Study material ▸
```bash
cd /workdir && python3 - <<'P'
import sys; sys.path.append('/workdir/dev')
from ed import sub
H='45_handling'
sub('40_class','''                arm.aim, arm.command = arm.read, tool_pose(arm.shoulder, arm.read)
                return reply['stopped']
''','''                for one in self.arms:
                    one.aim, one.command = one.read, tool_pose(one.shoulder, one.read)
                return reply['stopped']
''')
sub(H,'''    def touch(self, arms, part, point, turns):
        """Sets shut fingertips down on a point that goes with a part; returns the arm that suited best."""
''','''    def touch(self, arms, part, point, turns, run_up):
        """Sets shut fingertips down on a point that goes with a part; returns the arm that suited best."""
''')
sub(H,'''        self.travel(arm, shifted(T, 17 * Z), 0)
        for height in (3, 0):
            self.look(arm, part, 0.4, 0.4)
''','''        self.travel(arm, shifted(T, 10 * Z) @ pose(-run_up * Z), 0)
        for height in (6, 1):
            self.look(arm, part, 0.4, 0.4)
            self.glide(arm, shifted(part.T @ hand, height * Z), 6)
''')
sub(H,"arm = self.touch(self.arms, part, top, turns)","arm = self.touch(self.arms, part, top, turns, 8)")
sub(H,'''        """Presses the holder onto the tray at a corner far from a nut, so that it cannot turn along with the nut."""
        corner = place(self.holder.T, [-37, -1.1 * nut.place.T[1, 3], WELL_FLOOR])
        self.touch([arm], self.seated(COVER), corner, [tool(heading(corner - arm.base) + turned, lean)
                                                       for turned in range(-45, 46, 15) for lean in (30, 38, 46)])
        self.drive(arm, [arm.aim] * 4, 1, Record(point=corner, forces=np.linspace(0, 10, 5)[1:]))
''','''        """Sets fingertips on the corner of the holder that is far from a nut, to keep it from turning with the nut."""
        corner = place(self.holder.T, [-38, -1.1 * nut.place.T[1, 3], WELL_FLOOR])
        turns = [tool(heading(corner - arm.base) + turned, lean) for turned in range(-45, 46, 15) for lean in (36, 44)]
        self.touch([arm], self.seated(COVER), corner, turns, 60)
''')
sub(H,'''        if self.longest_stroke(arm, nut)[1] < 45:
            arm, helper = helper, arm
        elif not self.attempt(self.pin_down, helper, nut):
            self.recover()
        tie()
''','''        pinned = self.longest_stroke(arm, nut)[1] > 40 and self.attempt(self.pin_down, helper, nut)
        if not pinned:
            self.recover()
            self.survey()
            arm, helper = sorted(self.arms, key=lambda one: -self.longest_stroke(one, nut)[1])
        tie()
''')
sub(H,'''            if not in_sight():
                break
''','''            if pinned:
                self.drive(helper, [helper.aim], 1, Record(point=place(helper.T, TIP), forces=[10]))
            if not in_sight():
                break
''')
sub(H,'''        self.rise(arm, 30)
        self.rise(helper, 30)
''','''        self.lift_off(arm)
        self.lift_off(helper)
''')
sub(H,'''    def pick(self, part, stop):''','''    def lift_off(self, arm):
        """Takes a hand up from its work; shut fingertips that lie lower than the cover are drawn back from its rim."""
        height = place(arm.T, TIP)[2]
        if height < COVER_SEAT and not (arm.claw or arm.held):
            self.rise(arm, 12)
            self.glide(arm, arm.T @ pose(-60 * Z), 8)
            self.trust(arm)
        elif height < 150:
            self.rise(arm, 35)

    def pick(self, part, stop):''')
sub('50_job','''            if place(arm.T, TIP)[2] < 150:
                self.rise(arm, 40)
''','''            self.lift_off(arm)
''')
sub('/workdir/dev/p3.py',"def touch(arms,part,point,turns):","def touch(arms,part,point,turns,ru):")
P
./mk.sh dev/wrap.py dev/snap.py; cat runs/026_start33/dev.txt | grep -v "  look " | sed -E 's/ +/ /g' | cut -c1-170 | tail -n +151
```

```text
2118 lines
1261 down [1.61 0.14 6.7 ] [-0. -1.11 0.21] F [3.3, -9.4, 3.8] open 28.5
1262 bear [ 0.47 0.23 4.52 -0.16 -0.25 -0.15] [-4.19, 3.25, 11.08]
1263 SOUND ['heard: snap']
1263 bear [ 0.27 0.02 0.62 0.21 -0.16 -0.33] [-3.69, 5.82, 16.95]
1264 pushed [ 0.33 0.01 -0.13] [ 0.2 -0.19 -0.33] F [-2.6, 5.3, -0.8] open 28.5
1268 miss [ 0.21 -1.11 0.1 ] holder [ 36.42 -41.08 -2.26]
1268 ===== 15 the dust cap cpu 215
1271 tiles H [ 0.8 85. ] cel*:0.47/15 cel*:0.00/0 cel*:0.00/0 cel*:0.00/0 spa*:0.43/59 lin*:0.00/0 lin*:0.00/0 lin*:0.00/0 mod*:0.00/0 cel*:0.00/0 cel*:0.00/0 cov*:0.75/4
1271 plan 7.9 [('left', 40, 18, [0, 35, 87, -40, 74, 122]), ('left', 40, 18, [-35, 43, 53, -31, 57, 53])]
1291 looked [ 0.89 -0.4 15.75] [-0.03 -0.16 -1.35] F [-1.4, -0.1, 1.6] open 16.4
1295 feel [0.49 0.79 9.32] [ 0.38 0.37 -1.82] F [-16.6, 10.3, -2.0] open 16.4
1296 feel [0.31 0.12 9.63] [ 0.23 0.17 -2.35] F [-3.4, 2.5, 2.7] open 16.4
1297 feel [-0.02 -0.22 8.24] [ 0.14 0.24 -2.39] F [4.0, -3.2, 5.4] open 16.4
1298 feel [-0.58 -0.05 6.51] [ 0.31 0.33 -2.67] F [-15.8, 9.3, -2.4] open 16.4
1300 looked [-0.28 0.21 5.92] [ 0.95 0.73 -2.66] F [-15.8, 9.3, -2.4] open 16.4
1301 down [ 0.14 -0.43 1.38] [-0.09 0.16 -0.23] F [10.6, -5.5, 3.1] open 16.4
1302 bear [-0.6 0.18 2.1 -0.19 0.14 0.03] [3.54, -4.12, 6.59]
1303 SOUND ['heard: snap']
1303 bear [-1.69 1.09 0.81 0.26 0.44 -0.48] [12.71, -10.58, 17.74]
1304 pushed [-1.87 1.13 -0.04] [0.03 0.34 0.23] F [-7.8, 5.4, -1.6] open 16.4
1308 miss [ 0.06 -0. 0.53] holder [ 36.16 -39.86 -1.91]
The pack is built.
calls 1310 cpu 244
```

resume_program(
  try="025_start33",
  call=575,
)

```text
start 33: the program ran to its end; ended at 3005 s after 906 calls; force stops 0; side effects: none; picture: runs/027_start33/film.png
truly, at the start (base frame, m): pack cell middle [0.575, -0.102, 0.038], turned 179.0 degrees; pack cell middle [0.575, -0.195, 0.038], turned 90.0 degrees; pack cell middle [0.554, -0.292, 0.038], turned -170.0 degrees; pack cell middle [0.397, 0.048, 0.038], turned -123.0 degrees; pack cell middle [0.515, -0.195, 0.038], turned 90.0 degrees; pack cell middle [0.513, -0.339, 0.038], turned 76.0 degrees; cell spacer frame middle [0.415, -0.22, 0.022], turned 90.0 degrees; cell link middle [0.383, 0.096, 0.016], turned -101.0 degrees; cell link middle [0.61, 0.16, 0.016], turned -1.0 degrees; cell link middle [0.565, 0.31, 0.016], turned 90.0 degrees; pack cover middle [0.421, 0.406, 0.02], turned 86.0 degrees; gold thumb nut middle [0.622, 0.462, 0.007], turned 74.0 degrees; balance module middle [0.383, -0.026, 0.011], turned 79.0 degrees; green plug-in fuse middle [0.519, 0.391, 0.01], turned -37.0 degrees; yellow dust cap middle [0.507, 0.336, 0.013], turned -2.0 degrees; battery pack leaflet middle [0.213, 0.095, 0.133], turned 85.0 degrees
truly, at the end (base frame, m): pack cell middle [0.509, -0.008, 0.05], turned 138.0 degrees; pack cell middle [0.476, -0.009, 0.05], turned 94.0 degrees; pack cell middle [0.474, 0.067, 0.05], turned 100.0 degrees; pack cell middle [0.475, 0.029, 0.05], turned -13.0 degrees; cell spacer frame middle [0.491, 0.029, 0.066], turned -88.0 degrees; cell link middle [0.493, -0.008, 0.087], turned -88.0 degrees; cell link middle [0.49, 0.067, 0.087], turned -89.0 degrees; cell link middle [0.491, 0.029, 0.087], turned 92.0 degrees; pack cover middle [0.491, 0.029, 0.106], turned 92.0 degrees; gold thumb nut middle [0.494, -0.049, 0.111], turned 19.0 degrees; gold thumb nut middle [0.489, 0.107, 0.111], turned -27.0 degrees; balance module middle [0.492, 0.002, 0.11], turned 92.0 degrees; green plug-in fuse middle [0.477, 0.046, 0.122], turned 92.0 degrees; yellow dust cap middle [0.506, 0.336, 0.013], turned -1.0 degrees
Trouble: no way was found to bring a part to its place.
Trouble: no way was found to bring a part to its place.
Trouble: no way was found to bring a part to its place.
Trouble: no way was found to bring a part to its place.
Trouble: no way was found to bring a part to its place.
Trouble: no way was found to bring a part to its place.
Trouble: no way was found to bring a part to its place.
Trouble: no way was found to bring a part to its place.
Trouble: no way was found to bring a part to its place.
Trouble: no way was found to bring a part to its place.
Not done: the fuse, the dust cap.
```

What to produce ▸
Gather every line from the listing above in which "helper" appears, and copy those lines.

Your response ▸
            arm, helper = helper, arm
        elif not self.attempt(self.pin_down, helper, nut):
''','''        pinned = self.longest_stroke(arm, nut)[1] > 40 and self.attempt(self.pin_down, helper, nut)
            arm, helper = sorted(self.arms, key=lambda one: -self.longest_stroke(one, nut)[1])
                self.drive(helper, [helper.aim], 1, Record(point=place(helper.T, TIP), forces=[10]))
        self.rise(helper, 30)
        self.lift_off(helper)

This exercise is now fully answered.